Over the last few weeks, I’ve been seeing a lot of smart people experiencing small paroxysms of insecurity about the use of the word “content” to describe the stuff that people publish online.
“It’s impersonal,” goes the narrative. “It’s a buzzword.” “It takes all the humanity and warmth out of our stories and insights and makes them sad and grey.”
Here’s the thing. Most people who do content work have had a difficult time selling it, even to clients who desperately need it. We are just beginning to get mainstream companies and organizations to care about “Content Strategy” thing. This is not the time to go on a vision quest in search of a perfect, non-buzzwordy neologism to describe what we do.
More importantly, though, there’s nothing wrong with “content.”
There Is a Problem, and It’s Not the Word
The tradition of speaking about content vs. form goes back to Aristotle’s distinction between an argument (logos, pathos, ethos, and d’Artagnan) and its presentation (lexis). True, when we speak about “web content,” we mean both the ideas and their rhetorical formulation, but the leap from Aristotle’s breakdown to the one we use on the web—content, presentation, and behavior—is a small one. And in the context of the website-making world, it makes perfect sense to talk about “stories” or “insights” or “ideas,” however they’re presented, as content.
I’m a true believer about the power of crappy language to throttle the intellect and numb the conscience. And if you’re feeling lousy about writing or reading lifeless, perfunctory content that tastes like moldy cardboard, it can be tempting to blame it on the lexicon.

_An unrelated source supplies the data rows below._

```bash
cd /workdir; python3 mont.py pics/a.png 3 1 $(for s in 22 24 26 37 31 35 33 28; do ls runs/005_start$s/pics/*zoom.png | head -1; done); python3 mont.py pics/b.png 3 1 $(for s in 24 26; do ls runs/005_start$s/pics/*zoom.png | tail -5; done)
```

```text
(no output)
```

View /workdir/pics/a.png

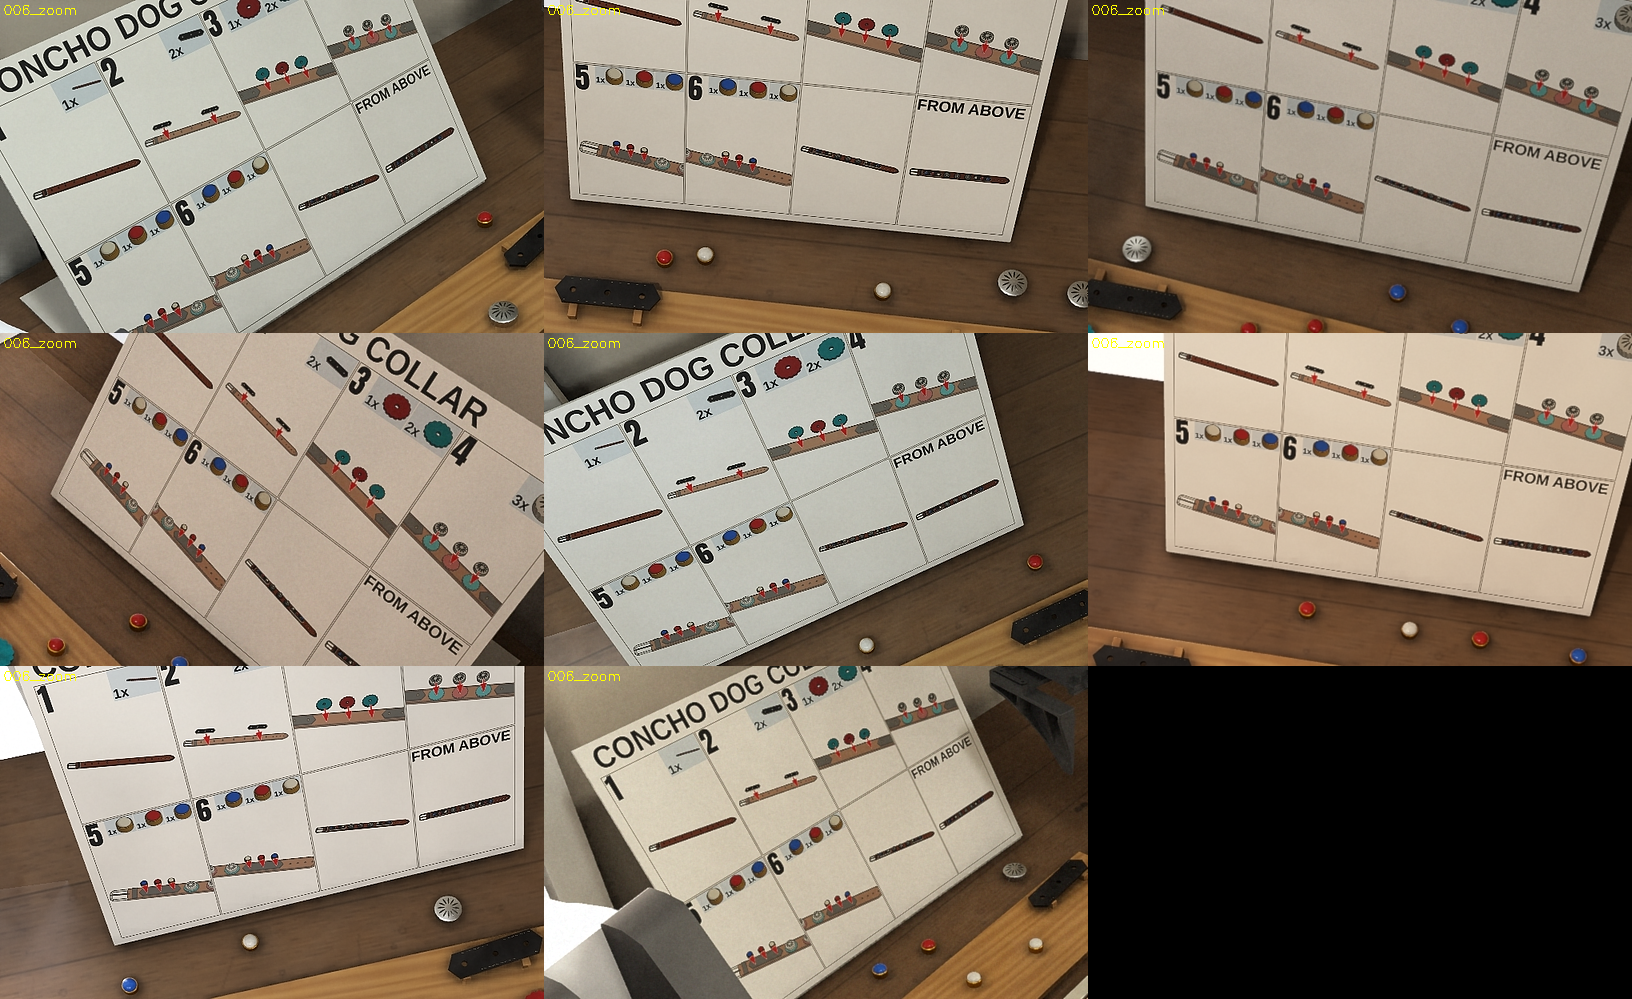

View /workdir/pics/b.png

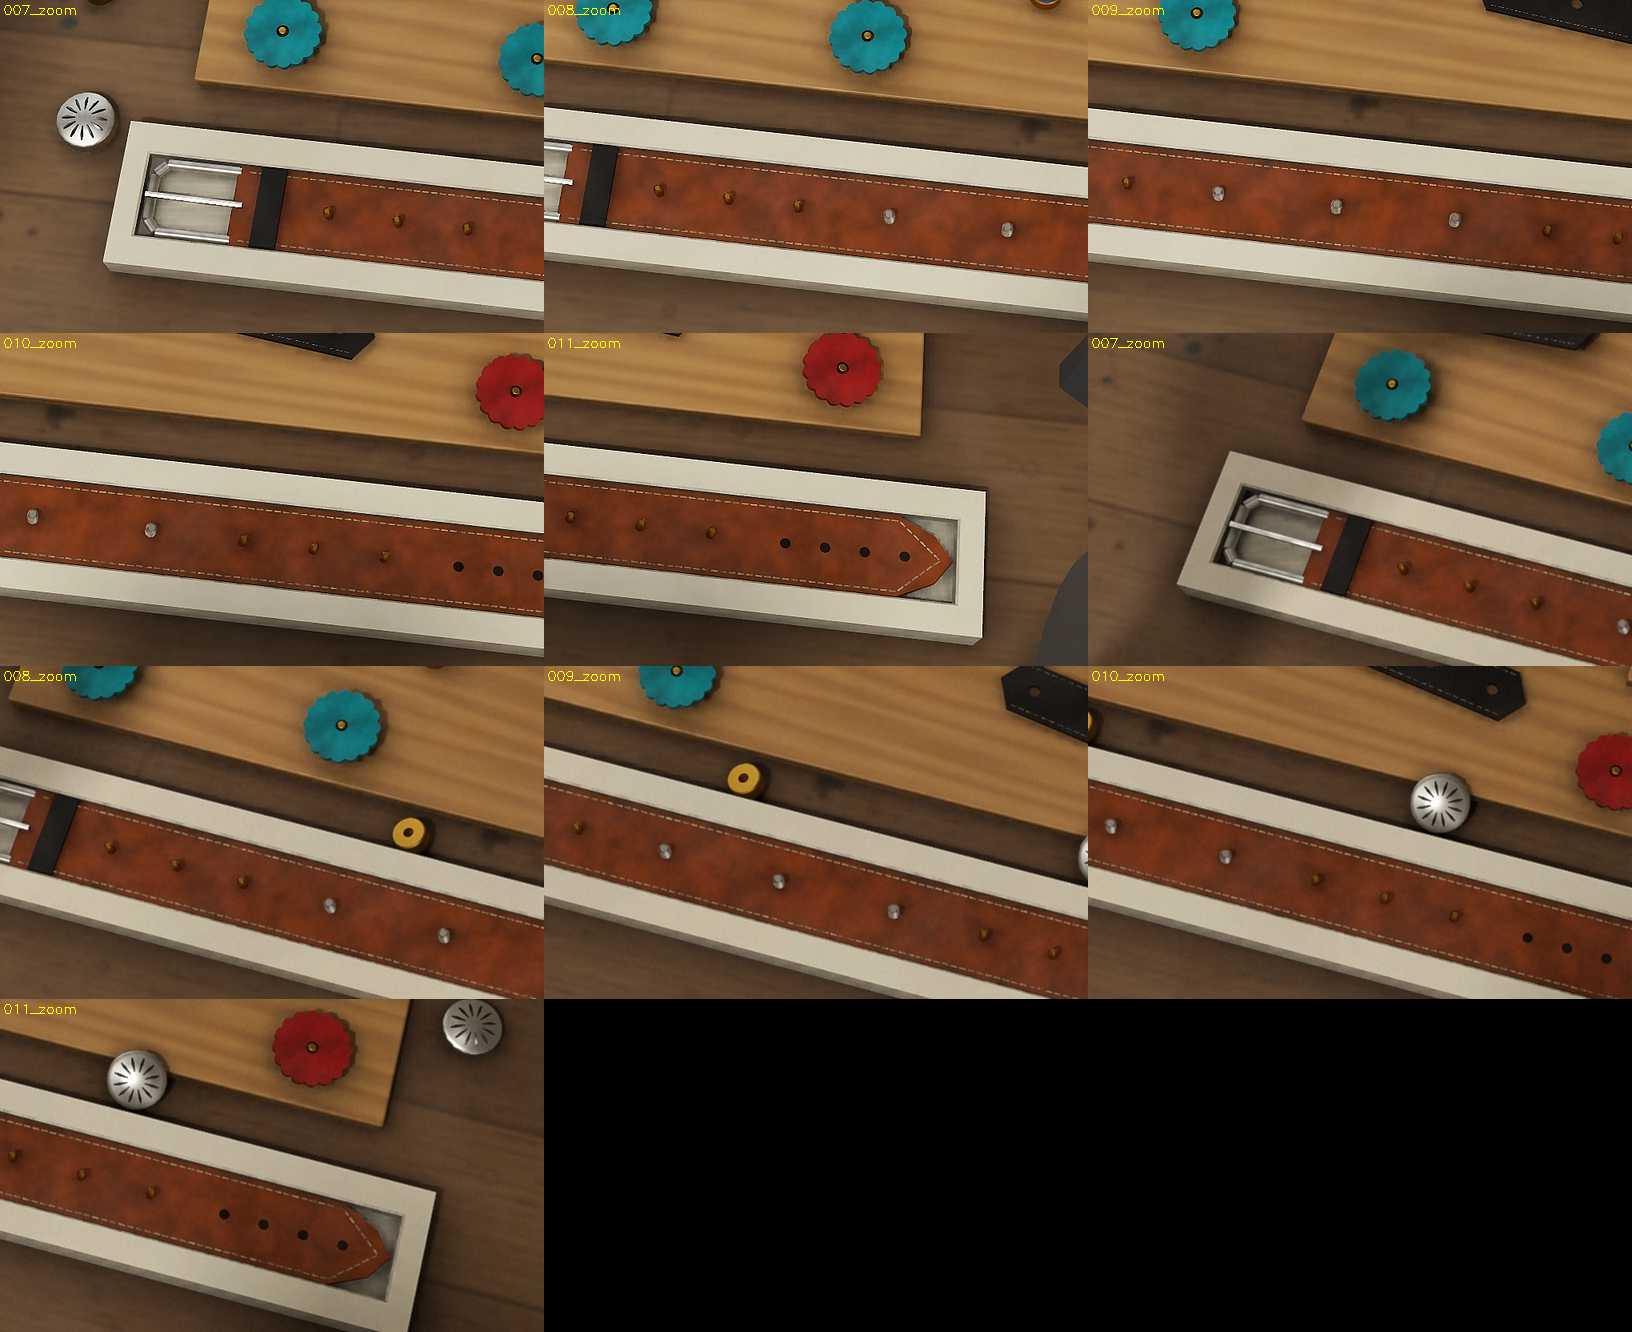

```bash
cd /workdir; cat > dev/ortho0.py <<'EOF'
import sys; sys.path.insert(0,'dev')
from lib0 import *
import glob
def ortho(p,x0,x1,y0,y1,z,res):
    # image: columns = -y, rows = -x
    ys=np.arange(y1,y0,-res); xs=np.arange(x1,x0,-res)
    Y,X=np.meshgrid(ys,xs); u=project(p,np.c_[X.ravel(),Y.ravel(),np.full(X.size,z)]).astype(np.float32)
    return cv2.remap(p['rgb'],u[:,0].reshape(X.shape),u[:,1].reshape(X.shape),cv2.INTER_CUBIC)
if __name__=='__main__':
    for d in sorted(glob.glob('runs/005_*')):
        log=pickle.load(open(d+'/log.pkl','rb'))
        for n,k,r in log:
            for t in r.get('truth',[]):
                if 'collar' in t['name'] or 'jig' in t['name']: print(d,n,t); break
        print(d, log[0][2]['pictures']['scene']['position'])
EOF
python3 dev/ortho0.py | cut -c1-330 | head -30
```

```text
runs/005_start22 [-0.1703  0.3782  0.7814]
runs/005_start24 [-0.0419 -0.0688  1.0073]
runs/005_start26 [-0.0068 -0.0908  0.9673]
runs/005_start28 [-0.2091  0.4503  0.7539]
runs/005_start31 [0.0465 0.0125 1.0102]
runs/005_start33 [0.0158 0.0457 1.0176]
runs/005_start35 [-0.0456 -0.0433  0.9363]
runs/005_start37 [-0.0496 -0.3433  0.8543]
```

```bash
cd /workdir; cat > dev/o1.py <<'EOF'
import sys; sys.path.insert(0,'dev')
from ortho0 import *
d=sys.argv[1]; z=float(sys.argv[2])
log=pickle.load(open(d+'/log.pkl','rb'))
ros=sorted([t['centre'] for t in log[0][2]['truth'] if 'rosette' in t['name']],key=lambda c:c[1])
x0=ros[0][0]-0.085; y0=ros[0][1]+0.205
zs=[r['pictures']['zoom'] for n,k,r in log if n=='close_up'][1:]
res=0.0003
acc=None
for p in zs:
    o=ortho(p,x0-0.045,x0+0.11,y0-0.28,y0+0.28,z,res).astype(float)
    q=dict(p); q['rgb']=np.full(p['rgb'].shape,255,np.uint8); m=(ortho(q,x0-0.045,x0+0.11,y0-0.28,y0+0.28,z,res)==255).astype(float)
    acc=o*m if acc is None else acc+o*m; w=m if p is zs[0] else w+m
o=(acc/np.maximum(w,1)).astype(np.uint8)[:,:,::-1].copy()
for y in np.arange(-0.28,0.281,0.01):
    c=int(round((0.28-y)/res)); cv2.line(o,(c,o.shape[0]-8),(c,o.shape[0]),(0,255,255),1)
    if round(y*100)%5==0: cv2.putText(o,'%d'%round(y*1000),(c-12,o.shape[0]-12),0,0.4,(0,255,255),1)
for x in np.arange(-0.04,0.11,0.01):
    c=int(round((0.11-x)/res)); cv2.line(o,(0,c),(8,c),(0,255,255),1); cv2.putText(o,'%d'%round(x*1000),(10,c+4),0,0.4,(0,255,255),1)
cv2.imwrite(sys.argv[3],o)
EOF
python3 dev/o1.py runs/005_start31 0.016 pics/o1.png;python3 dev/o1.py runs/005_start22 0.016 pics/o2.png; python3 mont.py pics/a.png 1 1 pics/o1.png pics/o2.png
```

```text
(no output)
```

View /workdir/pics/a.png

But “content” isn’t the problem. The problem is believing that quality is optional, that publishing more is automatically better, that this nonsense and its ilk are anything but an antisocial exploitation of a temporary loophole, or that paint-by-numbers content or social media or SEO or anything else is going to save your ass when you’re not creating something genuinely valuable.
People of Earth, Remember
Good content people, whatever medium they work in, understand that storytelling is the main way we get knowledge out of the head of one clever primate and into the head of another. They get that you need to sound human, and that the only way to do that is to BE human. Nothing the Cluetrain guys said in ’99 is any less true today, even if their neohippy lean got a bad reputation during the post-bubble dry spell.
Stop dithering. Go forth and make great stuff.